SO’ CONFUCIO di Paolo MARCACCI
Un pregiudizio è, appunto, un pregiudizio. Anche quando è positivo. A giudizio di chi scrive, il pregiudizio positivo nei confronti di Paulo Fonseca resiste, seppure un poco sbiadito. Perché è uno che tenta di imporre la propria idea di calcio, seppure con i rischi che comporta; perché mantiene dritta la barra del proprio stile, laddove altri tecnici avrebbero già alzato il livello della polemica verso qualsiasi interlocutore; perché continua a proteggere la squadra, anche quando quest’ultima sembra fare di tutto per non meritarlo.
Dopo la generica premessa, arriva l’analisi del momento contingente: il tecnico portoghese argomenta in modo vario e variegato, di fronte alle domande, ma sembra avere sempre meno risposte. La sensazione, anche per una questione di mimica facciale, è che negli ultimi proceda sempre più a tentoni, quindi ragionando per ipotesi. Cartina di tornasole di questo discorso sono le formazioni via via più inedite, più sorprendenti rispetto alle indicazioni delle conferenze che le hanno precedute. Con lui eravamo abituati diversamente, nel senso che le indicazioni erano vere indicazioni, i ragionamenti sulle scelte vedevano queste ultime confermate, il giorno dopo.
Adesso che accade, oltre al fatto, palese, che la Roma appare carente a livello di brillantezza, di durata, di rapidità, pur contemplando i progressi evidenziati al San Paolo?
Nonostante l’aplomb, lo stile di cui sopra, i toni sempre contenuti, nelle ultime settimane quando lo vediamo ai microfoni sembra avere sempre più stati d’animo in comune con l’ultimo Rudi Garcia e con l’ultimo Di Francesco, vale a dire con tecnici a cui la situazione era sfuggita di mano.
Non aiuta la questione societaria, non aiutano i titoli degli ultimi giorni che lo riguardano, su questo non c’è dubbio.

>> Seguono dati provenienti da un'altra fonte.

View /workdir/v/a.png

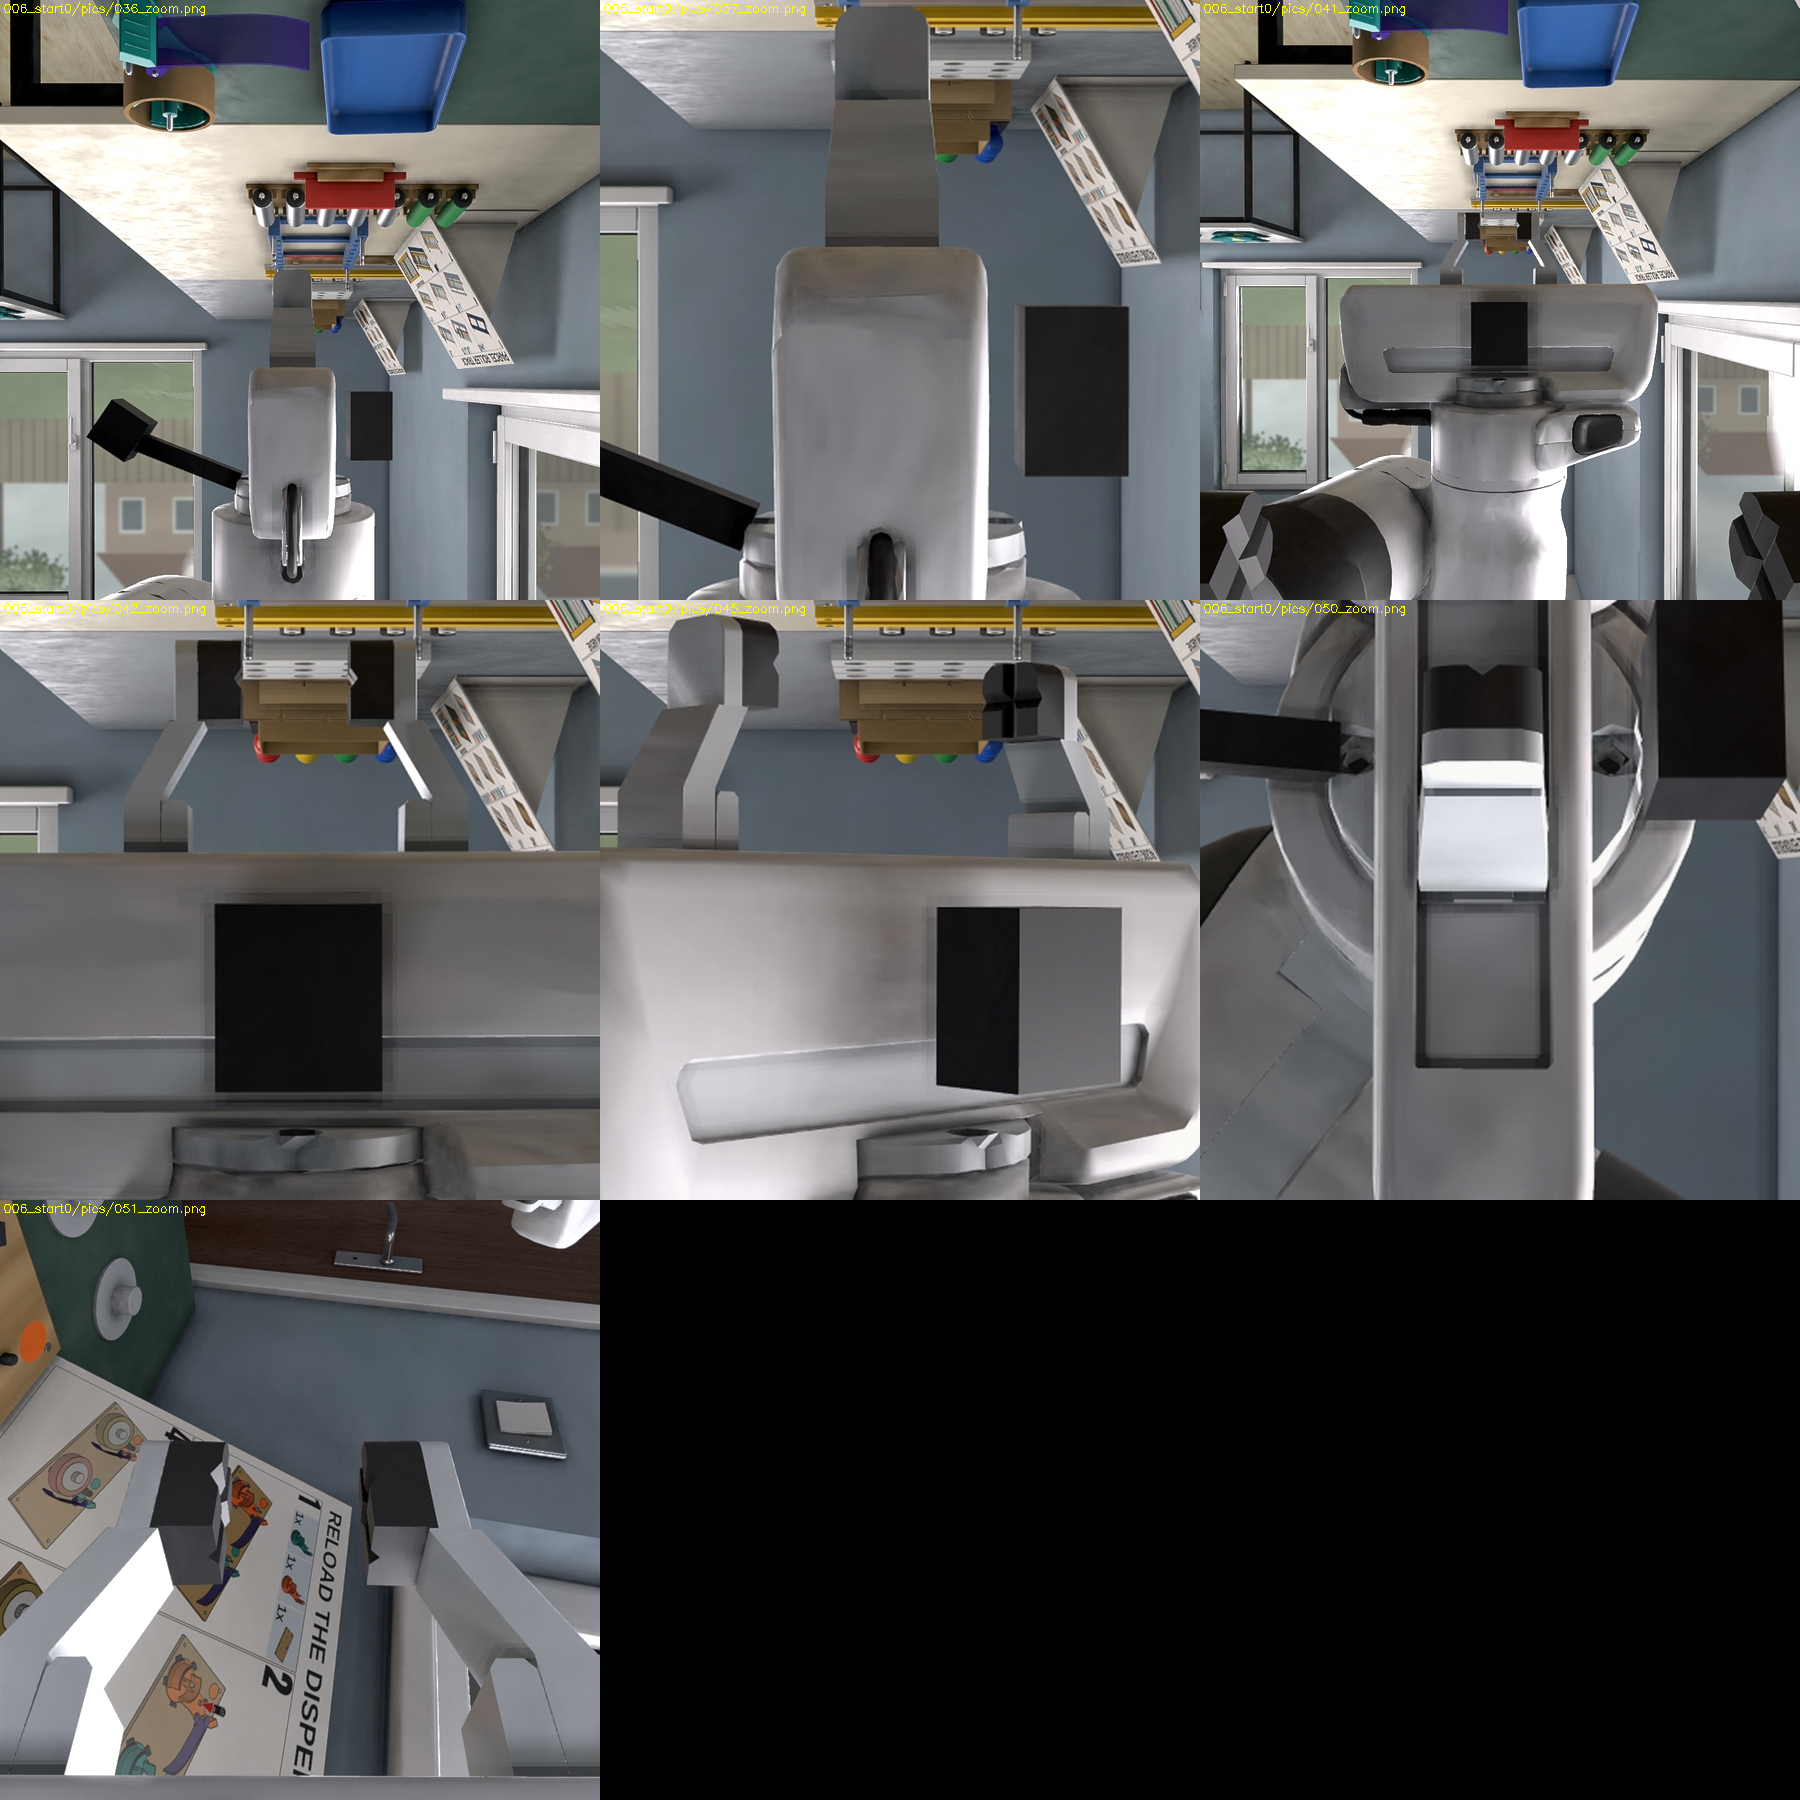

Ma, allo stesso modo, giocare al gatto col topo in conferenza, a proposito delle scelte per la partita dell’indomani, come fosse una specie di dispetto a qualcuno, lo rende corresponsabile del caos. Un caos all’interno del quale la Roma sta perdendo anche la minima riconoscibilità del suo gioco, che aveva cominciato a smarrire da quando era iniziato il girone di ritorno, quindi ben prima del COVID.